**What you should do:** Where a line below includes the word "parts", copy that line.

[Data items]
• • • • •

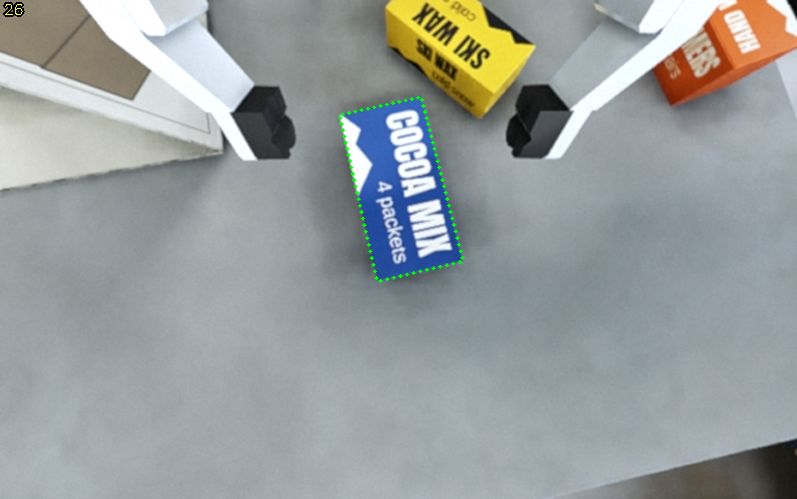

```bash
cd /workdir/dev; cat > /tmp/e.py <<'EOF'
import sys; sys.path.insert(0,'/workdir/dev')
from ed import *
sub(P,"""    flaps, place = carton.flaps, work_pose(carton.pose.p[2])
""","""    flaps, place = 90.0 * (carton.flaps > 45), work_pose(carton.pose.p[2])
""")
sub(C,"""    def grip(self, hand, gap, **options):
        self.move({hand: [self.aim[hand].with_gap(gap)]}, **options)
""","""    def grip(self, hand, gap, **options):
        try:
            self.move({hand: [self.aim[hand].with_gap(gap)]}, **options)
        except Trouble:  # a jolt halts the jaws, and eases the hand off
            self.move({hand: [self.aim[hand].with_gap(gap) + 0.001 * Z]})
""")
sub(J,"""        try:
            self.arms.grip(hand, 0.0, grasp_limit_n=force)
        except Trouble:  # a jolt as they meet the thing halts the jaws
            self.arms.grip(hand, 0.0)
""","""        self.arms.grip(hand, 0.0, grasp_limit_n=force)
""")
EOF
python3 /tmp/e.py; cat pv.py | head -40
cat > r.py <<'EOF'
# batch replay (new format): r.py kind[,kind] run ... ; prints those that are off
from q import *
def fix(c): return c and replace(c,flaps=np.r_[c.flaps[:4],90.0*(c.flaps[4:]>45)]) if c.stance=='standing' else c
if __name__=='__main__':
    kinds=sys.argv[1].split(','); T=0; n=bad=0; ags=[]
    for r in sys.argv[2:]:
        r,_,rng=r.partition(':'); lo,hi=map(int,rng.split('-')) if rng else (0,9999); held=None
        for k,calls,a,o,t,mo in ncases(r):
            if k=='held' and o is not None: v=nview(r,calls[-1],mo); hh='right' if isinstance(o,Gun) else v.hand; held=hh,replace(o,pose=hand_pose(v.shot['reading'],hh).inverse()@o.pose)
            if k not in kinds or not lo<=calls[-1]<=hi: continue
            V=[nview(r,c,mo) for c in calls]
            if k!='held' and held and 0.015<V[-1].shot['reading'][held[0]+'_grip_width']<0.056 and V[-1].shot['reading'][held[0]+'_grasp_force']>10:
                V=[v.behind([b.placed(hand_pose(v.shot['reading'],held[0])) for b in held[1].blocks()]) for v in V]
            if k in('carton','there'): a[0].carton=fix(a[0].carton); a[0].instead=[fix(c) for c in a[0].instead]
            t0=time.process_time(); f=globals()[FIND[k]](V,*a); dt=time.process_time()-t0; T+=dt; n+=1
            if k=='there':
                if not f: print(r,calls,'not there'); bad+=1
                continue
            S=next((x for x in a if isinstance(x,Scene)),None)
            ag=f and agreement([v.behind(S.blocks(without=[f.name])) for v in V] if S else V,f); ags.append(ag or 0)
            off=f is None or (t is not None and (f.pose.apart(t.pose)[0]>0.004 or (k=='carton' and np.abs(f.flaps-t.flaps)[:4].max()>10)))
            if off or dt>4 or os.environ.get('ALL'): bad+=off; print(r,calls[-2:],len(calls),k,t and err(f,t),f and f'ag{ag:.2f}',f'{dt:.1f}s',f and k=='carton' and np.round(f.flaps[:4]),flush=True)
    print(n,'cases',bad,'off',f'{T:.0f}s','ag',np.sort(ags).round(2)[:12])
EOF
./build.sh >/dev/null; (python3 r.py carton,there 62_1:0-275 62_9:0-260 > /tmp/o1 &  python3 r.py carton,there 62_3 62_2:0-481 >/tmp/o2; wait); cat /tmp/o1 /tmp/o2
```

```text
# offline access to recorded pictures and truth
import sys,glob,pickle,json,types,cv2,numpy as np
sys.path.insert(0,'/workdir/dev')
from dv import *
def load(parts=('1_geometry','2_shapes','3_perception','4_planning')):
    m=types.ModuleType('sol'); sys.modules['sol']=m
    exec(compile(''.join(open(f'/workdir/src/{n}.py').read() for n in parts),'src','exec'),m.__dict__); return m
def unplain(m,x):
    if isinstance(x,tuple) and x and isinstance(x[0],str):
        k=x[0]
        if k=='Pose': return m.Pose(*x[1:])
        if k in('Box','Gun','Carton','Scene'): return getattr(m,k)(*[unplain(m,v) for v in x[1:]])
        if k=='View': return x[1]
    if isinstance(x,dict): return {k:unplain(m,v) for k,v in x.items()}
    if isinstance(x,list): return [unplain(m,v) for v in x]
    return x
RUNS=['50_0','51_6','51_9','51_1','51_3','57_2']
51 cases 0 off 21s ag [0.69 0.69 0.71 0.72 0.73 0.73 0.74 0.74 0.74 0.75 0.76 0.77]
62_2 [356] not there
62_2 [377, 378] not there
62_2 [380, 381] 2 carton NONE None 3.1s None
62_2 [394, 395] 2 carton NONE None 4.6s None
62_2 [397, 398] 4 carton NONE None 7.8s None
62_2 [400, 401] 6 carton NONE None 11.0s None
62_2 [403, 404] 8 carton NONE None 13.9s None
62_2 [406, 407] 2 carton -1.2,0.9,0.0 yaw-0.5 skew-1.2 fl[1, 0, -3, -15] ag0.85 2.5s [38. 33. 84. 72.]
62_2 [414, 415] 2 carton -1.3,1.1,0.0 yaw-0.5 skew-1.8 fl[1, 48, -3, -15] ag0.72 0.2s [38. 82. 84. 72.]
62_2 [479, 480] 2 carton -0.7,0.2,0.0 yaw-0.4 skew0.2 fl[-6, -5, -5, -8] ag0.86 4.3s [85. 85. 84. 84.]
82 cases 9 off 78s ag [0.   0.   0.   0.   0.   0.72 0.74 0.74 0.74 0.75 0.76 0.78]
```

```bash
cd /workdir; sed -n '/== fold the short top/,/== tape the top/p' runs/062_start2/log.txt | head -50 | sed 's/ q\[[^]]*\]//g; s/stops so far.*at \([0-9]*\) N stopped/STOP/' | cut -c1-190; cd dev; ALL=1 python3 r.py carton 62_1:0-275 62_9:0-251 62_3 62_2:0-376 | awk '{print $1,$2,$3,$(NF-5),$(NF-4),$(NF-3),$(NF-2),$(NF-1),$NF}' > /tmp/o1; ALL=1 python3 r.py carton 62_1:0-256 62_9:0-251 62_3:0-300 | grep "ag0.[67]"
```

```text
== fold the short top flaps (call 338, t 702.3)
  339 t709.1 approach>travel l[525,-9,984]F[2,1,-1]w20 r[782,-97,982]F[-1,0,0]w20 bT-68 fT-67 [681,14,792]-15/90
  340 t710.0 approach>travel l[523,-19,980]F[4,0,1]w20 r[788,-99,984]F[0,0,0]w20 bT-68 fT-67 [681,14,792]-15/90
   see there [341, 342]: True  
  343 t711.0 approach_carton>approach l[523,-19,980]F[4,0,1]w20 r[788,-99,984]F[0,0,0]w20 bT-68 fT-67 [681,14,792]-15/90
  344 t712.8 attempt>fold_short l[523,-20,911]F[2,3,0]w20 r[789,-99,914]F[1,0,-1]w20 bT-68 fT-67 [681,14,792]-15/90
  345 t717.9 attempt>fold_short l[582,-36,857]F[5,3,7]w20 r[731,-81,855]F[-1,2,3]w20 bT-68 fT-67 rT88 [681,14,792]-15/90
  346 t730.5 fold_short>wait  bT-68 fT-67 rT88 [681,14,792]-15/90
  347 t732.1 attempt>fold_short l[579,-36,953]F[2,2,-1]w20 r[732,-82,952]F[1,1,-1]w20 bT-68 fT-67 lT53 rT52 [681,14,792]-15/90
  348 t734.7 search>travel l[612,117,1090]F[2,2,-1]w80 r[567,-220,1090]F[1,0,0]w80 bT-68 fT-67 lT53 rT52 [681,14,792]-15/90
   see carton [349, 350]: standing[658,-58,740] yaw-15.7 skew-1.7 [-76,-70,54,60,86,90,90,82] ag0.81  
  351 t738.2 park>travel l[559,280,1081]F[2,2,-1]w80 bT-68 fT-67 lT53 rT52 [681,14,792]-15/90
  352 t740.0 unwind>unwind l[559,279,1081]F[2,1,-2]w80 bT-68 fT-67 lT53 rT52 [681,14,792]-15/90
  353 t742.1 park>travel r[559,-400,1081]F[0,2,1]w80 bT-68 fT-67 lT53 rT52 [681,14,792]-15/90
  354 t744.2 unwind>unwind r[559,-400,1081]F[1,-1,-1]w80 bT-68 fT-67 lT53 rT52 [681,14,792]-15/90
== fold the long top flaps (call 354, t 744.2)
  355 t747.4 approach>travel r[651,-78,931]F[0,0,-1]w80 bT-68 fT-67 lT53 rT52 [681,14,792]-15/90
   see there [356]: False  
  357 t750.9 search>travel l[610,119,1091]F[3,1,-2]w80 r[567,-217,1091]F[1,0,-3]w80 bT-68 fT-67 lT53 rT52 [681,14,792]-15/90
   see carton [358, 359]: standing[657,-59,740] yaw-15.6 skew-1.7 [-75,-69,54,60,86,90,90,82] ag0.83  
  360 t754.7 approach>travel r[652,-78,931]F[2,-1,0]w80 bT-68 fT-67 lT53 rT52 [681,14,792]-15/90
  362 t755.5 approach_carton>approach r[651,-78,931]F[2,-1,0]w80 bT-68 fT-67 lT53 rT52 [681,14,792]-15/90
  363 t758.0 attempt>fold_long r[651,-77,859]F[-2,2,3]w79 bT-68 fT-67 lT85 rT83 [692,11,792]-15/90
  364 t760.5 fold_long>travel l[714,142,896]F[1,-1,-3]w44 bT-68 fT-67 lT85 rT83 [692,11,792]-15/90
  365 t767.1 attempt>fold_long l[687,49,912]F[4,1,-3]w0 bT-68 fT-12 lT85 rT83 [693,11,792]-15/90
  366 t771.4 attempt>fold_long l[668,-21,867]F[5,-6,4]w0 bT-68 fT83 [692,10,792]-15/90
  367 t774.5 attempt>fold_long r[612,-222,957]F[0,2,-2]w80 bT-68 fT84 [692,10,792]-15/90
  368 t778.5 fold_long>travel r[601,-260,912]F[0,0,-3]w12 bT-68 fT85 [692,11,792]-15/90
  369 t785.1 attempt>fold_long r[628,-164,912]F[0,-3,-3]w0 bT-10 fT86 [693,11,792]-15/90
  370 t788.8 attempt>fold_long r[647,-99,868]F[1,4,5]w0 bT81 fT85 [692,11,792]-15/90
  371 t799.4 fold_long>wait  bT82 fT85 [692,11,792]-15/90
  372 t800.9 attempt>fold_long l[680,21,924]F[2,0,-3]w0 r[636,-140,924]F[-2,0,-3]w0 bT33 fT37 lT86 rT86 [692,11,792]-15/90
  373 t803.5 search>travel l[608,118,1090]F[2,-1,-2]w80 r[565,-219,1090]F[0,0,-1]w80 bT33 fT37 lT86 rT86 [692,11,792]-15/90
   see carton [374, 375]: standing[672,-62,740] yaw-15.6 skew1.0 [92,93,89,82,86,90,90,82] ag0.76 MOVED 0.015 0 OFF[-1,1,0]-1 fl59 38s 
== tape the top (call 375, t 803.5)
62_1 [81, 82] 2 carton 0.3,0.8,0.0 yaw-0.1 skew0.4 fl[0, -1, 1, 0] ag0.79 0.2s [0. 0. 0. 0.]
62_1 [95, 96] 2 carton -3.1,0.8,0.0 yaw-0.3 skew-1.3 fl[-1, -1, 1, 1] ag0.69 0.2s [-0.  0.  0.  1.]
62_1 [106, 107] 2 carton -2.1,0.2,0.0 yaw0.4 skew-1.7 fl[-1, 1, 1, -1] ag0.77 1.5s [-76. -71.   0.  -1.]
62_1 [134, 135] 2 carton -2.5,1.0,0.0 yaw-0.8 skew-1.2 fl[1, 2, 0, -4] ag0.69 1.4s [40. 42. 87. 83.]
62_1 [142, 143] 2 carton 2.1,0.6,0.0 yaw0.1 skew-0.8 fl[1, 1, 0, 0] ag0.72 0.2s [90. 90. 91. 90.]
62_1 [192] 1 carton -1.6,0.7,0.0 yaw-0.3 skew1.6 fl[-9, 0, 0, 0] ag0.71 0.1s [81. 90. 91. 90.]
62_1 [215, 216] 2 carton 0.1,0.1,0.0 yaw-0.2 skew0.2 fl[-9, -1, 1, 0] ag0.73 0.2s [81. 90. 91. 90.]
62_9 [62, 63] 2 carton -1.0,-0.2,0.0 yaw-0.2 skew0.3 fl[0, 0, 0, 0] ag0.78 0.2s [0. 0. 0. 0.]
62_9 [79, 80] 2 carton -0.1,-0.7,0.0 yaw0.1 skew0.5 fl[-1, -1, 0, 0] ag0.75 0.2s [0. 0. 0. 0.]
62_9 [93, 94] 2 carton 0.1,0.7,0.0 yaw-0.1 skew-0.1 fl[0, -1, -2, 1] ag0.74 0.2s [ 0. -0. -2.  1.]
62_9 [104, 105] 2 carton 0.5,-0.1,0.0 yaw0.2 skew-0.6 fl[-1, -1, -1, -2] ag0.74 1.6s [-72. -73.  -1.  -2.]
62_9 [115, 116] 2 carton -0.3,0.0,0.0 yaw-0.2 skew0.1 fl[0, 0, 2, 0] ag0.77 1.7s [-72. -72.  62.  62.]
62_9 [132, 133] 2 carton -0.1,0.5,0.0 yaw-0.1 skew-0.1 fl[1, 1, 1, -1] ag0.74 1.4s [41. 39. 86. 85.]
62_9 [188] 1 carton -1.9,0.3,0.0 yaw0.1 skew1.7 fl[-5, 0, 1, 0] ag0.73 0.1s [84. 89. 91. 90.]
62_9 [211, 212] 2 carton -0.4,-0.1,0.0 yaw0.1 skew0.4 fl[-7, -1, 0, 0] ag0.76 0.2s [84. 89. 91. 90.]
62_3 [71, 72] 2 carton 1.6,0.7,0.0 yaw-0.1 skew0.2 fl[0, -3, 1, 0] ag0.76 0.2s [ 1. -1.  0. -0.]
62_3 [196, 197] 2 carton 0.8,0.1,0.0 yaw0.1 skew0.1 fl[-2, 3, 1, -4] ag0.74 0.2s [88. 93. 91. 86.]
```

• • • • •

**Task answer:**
def load(parts=('1_geometry','2_shapes','3_perception','4_planning')):
    exec(compile(''.join(open(f'/workdir/src/{n}.py').read() for n in parts),'src','exec'),m.__dict__); return m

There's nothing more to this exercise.